In my theological thinking, Joseph Smith was a mystical, process thinker. As Roger Keller, a former Reformed theologian points out, we need to read and interpret Joseph Smith within his own context and experiences. As a priest in Old Catholic traditions, I’ve grown from this encounter with Joseph. One can always point to the moral failings and the non-spiritual activity of any of us. As Dr. Bushman has asked, is it out of the realm of possibility that Joseph Smith really believed in his experiences and upheld the Risen Lord as part of his testimony? One may ask the question, “Should one’s Christianity depend on one man’s testimony?” The answer is certainly an emphatic “No!” If Christ is not risen, we all have no hope in the resurrection. It is my sincere conviction that the LDS church is a community which is evolving in its relationship to Christ and as my PhD dissertation points out, LDS Scholars can and do inform the rest of the Christian Body about ancient temple endowments and early Christian struggles to understand these concepts. Krister Stendhal, the great Lutheran expositor, stated to Truman Madsen, the LDS Temple rituals are biblical because they portray salvation activity in the ritual. I believe the church’s historical liturgy can be combined with some temple rituals to give a complete worship experience.
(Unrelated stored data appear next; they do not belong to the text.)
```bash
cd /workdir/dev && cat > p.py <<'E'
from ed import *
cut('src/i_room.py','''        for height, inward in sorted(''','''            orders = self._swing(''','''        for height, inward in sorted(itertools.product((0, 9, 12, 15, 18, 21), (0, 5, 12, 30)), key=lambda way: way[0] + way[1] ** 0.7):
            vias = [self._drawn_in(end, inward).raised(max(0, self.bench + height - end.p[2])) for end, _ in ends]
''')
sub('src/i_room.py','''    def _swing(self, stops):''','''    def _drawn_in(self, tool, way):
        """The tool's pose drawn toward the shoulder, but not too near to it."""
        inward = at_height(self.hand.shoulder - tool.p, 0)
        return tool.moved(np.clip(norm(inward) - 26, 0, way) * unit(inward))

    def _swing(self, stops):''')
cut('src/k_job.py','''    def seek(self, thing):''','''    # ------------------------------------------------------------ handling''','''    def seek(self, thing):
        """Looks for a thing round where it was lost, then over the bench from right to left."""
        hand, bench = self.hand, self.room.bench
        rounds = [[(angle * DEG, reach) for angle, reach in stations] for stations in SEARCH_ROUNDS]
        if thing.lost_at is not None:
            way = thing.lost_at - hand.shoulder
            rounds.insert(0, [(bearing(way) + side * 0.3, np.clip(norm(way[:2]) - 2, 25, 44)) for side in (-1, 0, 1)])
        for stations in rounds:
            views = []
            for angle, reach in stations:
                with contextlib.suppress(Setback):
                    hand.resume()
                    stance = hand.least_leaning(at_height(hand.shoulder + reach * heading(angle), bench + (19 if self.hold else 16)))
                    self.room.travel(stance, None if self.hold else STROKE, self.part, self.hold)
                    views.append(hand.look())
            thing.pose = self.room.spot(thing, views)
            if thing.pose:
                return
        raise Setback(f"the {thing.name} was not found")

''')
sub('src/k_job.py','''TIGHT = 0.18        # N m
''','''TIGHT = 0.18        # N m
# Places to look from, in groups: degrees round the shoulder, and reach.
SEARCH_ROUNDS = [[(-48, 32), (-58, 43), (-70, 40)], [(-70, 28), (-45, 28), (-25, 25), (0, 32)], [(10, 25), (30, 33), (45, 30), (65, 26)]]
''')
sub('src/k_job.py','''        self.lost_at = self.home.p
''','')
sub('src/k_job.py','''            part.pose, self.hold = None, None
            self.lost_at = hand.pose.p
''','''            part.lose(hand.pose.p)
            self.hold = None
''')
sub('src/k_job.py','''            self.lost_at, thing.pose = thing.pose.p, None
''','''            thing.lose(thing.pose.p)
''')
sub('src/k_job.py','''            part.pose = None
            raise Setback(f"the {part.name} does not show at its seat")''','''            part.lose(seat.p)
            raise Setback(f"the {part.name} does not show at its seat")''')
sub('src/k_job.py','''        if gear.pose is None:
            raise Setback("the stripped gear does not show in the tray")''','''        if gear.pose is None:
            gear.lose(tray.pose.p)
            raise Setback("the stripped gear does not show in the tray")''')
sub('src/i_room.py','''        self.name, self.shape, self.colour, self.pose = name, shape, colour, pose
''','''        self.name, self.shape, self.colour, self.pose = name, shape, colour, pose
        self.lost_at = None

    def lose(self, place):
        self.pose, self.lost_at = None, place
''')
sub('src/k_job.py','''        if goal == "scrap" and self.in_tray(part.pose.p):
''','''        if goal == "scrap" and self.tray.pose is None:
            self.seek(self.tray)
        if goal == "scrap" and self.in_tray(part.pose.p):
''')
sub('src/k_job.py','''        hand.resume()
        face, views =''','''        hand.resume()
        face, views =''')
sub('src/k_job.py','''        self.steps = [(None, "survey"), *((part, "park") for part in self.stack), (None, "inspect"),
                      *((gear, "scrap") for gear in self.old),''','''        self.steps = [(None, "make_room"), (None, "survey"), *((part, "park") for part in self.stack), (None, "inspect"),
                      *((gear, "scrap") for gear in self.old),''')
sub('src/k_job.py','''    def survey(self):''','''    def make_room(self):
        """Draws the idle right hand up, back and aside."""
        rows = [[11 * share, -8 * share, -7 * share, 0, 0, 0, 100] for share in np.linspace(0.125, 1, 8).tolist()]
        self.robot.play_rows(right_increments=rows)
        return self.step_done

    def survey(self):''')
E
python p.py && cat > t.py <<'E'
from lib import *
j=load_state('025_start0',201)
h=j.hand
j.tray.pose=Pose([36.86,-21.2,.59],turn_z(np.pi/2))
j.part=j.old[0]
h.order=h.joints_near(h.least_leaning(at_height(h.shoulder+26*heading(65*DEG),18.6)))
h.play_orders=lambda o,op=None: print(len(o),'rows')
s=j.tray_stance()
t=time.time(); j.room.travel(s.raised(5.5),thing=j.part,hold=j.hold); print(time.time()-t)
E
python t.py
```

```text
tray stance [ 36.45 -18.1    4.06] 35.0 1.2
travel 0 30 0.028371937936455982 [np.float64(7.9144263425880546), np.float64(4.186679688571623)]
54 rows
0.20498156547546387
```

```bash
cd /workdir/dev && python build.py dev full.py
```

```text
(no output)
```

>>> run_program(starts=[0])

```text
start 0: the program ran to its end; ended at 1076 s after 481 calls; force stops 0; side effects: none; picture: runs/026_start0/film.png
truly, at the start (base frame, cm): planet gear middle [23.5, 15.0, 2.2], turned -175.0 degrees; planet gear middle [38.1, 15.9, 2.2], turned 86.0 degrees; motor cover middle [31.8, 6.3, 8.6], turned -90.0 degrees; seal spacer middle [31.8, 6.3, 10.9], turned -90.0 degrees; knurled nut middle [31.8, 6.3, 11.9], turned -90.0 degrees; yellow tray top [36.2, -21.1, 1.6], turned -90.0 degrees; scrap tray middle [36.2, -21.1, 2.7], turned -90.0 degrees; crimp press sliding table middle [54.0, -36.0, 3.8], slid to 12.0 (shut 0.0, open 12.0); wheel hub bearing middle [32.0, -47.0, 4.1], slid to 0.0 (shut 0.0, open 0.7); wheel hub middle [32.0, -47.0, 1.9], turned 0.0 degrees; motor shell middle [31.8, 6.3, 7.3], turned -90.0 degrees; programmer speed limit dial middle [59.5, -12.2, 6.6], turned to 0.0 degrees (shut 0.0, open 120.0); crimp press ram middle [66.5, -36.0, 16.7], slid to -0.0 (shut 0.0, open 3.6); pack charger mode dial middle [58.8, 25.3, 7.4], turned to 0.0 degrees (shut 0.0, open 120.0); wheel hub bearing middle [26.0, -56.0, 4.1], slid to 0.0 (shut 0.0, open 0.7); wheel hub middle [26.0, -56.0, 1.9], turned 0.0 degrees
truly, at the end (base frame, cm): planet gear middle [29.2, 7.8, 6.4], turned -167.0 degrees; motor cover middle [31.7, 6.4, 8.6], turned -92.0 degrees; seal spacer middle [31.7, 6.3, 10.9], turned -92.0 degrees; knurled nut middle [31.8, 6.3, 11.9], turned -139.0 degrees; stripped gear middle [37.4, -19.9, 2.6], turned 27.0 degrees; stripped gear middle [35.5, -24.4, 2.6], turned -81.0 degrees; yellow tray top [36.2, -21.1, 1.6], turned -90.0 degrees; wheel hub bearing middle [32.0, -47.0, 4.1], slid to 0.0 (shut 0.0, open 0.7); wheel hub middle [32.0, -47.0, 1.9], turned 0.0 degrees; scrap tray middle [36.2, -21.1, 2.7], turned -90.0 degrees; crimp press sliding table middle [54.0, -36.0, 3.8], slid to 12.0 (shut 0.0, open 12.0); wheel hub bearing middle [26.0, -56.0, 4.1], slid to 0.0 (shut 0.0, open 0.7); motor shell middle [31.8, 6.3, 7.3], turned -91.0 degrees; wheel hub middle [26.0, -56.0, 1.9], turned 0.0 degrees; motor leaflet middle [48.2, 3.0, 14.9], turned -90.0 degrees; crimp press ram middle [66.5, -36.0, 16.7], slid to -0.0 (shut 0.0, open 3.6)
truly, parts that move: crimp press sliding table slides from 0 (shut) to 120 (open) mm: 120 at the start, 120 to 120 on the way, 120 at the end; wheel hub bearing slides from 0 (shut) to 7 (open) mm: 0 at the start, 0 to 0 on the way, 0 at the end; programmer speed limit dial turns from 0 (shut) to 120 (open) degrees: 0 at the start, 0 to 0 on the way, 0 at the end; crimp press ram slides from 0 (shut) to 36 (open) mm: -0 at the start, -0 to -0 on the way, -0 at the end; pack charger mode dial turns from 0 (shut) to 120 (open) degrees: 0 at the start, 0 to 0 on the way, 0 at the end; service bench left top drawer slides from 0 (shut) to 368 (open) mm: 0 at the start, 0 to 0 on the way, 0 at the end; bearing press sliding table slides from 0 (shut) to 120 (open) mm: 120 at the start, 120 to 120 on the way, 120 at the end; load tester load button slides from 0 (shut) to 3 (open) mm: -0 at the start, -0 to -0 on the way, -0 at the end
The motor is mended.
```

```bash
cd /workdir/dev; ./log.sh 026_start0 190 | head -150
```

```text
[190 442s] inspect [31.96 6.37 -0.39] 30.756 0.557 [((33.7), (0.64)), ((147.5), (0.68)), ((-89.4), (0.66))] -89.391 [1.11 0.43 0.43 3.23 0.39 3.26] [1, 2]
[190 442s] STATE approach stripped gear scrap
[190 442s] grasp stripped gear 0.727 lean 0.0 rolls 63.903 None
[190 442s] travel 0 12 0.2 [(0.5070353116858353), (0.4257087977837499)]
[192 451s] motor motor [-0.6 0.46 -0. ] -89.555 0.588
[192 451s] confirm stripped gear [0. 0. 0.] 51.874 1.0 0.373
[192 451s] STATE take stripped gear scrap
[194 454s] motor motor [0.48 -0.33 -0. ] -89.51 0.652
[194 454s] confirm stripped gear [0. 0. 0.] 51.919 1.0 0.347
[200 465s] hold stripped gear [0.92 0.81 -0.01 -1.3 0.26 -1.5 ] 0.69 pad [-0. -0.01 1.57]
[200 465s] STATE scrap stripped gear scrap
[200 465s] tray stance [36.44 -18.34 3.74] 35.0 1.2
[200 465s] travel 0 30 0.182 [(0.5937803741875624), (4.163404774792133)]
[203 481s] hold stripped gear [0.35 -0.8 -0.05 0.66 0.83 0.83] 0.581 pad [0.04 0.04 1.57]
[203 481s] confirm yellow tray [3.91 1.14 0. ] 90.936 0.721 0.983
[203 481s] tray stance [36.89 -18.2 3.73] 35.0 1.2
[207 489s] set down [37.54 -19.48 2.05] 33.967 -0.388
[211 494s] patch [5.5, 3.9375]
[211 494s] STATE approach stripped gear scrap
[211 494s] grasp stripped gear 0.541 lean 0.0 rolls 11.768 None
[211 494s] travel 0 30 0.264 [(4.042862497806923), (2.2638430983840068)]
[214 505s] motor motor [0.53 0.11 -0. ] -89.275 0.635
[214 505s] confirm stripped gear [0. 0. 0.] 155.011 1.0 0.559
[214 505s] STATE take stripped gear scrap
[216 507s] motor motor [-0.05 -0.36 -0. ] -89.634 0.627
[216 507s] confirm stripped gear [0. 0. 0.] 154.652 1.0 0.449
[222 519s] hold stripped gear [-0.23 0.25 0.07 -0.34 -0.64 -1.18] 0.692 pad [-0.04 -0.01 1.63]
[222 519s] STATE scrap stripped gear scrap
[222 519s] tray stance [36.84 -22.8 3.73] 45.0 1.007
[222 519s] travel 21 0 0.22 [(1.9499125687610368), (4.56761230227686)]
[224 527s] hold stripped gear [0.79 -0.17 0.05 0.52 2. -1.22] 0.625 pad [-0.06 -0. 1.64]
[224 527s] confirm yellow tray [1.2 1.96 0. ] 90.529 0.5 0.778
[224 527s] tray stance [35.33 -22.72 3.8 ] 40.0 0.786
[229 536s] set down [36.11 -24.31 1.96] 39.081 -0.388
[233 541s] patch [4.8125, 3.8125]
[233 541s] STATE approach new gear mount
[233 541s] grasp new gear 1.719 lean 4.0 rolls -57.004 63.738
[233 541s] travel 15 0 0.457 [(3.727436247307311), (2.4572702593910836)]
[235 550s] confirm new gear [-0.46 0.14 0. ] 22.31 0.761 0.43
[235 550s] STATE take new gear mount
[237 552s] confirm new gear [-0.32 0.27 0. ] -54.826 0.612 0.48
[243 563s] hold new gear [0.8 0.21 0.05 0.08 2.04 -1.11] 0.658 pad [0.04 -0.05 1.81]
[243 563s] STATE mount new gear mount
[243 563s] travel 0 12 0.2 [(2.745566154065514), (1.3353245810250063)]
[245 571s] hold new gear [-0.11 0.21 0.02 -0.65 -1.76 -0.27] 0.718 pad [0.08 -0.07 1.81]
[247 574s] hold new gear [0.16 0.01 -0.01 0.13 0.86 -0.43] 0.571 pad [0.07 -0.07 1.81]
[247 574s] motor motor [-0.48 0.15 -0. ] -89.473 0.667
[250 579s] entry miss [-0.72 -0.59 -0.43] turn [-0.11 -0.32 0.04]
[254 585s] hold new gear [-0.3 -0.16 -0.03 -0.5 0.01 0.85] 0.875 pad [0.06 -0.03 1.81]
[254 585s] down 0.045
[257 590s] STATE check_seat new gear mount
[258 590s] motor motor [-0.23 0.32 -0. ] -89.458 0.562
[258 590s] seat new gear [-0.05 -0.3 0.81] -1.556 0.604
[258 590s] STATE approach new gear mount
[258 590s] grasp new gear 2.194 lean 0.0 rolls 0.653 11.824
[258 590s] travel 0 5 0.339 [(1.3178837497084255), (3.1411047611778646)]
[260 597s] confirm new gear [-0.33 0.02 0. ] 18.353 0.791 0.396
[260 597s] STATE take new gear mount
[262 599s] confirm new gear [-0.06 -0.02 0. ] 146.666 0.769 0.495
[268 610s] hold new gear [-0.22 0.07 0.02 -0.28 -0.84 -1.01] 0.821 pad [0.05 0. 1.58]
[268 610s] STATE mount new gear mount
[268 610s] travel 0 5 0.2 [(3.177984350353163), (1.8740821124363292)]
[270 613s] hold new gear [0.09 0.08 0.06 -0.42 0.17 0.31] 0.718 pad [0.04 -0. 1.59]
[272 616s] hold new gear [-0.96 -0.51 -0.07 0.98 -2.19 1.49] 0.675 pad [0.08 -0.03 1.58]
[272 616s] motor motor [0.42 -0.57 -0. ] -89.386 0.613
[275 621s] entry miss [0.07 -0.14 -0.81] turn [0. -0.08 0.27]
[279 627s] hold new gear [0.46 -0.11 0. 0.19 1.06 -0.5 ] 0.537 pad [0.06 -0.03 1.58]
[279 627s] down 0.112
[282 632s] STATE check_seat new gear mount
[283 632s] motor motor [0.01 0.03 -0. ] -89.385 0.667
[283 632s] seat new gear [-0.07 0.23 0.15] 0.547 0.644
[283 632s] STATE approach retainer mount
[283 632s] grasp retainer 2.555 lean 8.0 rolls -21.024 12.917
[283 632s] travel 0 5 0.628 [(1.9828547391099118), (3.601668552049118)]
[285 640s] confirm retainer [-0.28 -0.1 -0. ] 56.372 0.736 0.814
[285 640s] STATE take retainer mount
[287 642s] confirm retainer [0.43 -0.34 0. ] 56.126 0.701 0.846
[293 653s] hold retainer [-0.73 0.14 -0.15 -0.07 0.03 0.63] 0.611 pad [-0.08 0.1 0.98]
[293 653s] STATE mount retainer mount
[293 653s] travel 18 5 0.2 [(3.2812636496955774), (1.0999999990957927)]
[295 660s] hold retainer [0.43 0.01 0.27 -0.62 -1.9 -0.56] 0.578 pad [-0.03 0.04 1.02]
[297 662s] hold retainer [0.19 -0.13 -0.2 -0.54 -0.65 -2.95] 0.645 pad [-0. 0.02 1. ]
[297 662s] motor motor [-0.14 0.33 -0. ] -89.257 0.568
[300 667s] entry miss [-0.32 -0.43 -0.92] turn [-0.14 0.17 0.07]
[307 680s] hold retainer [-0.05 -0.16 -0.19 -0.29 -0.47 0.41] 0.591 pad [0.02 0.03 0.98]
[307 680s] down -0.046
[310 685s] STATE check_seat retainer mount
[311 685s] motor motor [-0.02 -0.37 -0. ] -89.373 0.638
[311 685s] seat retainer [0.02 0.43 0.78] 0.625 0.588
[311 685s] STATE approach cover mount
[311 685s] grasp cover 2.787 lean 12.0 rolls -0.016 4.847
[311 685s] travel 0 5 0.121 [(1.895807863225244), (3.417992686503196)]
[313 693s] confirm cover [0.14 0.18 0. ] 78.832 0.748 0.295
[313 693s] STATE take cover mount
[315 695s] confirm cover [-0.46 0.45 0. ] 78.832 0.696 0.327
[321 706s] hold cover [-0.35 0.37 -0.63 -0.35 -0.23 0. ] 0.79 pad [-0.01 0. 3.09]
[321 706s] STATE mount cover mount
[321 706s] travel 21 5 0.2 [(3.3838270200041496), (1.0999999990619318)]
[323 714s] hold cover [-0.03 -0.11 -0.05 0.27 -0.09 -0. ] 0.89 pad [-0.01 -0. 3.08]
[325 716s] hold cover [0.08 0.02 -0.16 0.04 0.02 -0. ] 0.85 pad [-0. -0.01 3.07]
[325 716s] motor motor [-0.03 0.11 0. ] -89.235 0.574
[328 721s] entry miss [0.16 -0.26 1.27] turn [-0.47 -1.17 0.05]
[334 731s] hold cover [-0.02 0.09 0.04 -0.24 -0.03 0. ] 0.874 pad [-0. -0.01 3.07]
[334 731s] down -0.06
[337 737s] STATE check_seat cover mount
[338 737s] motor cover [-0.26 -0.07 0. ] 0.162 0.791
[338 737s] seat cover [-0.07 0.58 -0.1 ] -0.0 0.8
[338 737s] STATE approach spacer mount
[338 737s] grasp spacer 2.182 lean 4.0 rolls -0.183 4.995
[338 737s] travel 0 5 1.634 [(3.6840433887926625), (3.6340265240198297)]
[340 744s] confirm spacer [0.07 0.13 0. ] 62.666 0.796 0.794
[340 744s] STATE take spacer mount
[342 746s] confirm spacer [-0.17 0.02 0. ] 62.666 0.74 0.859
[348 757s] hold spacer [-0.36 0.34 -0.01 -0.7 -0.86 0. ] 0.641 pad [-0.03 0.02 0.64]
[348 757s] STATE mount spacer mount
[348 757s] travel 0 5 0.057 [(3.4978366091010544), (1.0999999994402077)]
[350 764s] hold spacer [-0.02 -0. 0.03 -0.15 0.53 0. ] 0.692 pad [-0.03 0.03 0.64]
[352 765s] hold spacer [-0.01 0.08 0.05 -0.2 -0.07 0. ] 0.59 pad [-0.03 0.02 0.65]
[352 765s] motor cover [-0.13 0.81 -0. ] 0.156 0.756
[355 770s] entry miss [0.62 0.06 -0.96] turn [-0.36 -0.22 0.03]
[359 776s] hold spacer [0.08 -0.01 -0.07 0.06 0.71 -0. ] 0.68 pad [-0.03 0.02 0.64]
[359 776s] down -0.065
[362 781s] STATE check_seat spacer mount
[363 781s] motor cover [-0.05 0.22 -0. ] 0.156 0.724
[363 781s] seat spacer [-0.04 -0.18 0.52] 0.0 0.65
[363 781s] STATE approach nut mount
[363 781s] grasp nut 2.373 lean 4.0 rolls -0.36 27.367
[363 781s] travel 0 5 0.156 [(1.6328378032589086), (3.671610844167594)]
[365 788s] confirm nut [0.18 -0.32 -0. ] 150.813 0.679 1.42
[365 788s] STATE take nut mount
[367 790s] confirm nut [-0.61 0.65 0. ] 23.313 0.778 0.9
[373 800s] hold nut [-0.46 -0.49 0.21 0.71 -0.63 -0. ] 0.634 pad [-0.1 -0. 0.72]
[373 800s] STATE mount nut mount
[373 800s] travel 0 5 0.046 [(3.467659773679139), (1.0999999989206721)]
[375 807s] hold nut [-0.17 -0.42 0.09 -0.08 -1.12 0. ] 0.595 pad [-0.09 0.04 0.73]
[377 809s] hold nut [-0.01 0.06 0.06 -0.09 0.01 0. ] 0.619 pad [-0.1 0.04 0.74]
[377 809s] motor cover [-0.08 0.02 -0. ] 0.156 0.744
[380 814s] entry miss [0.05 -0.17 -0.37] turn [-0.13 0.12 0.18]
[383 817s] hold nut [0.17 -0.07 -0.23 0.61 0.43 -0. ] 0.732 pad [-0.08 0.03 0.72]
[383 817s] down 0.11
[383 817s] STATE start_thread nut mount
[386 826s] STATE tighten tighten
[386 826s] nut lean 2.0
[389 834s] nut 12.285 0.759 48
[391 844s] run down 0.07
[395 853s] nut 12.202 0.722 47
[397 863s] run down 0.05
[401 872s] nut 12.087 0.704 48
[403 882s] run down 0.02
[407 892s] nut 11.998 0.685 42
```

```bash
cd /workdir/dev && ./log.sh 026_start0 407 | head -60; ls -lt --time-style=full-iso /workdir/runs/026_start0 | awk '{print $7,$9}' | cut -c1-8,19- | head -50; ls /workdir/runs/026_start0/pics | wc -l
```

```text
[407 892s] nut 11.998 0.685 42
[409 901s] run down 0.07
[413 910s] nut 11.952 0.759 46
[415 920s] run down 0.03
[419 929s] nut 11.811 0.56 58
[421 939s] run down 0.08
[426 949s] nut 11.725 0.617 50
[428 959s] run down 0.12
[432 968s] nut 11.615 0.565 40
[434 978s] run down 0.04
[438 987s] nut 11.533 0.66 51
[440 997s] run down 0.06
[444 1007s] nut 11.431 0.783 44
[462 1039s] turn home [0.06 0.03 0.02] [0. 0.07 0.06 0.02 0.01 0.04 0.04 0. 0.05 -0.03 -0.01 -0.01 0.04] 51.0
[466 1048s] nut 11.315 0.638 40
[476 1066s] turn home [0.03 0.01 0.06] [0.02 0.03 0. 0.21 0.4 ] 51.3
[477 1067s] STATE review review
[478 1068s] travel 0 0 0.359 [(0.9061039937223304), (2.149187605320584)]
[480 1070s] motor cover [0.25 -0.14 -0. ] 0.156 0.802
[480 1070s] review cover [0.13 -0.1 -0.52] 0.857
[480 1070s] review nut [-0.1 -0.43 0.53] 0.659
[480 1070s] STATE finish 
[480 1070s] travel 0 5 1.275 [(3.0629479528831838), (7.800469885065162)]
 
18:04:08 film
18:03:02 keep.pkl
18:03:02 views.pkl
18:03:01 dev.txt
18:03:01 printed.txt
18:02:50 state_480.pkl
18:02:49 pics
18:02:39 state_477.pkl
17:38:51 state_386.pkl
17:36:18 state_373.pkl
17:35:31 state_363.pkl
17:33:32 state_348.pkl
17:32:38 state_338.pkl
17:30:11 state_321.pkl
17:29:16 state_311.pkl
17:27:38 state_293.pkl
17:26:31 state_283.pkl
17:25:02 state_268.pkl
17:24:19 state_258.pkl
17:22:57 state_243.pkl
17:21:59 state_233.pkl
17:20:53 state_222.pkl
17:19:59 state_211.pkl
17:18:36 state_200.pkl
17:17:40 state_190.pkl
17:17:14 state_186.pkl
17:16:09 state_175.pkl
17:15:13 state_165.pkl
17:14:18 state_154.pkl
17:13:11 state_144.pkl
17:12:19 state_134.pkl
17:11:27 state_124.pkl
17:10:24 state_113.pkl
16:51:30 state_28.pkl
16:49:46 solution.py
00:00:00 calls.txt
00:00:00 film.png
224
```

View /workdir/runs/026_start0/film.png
All Christian denominations provide special gifts and callings to the Invisible Church whether provide a rich worship tradition or joyful response to the Spirit of God a social justice paradigm for the world to see the righteousness of Christ in her people or even the gift of academic achievements to defend the Christian Gospel. All are needed to join the quest and to be a part of the reforming church.
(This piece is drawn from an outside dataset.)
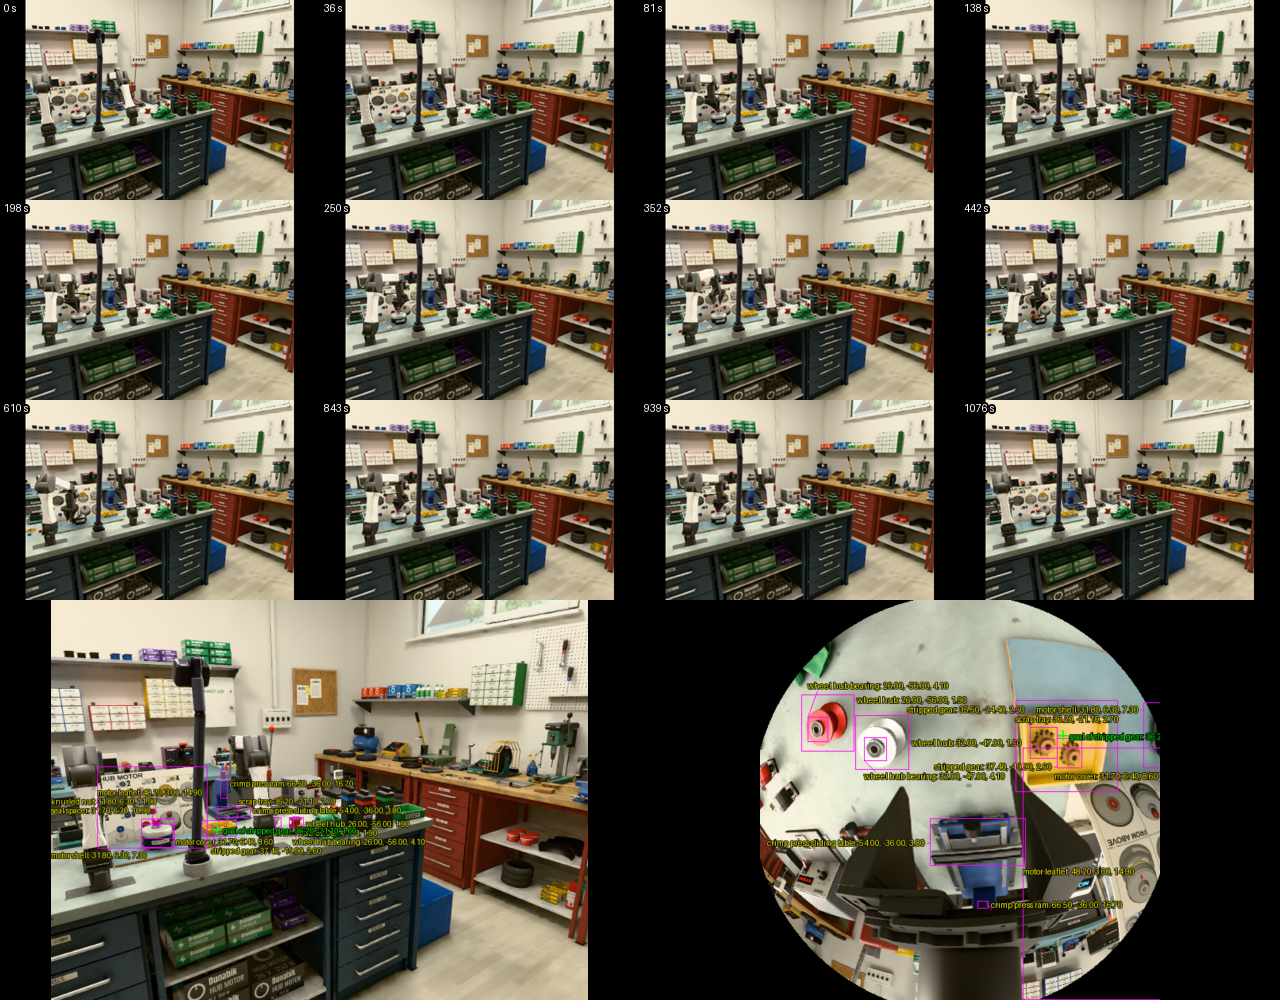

Up to this juncture, many of our Evangelical brethren still have trouble accepting their LDS brothers and sisters as full participants of God’s grace even though the LDS traditions offer a view of grace which comes from Pelagius and Duns Scotus. The concepts are not identical but do have some close intersections. On an experiential level, when a priest blesses a married couple in Orthodox traditions, the crown is worn by the couple and the hands are tied together and their union is eternally blessed as a sacramental marriage which will be part of the formation of the Kingdom of God when we will share co-ruler ship with Christ. It is a common practice for a priest in the Old Traditions to have special undergarments which pre-figure the new righteousness of his testimony in Christ and were worn in the Syrian tradition right after baptism.
All this information demonstrates that a broader Christian LDS ethos is possible if we will fully recognize each other, as Jennifer C. Lange suggests, as witnesses for Christ. In my professional opinion, the Latter Day Saint faith community would be well served academically by systematizing their theological concepts in a scholarly framework that the general Body of believers would recognize by developing their Law Gospel paradigm. And for the general Body of Christ to recognize the fact, as Dr. Webb has written, we can learn from the growth of LDS Christianity. The aim of Christ’s High Priestly prayer was that we would all be one in Christ’s vineyard. Please give me your heartfelt suggestions on how we may narrow the divide that has been falsely placed there by human interpretations.
May we all love and honor our Master in the service of Grace to all mankind who are seeking to be developed into the completeness of His Divine Image.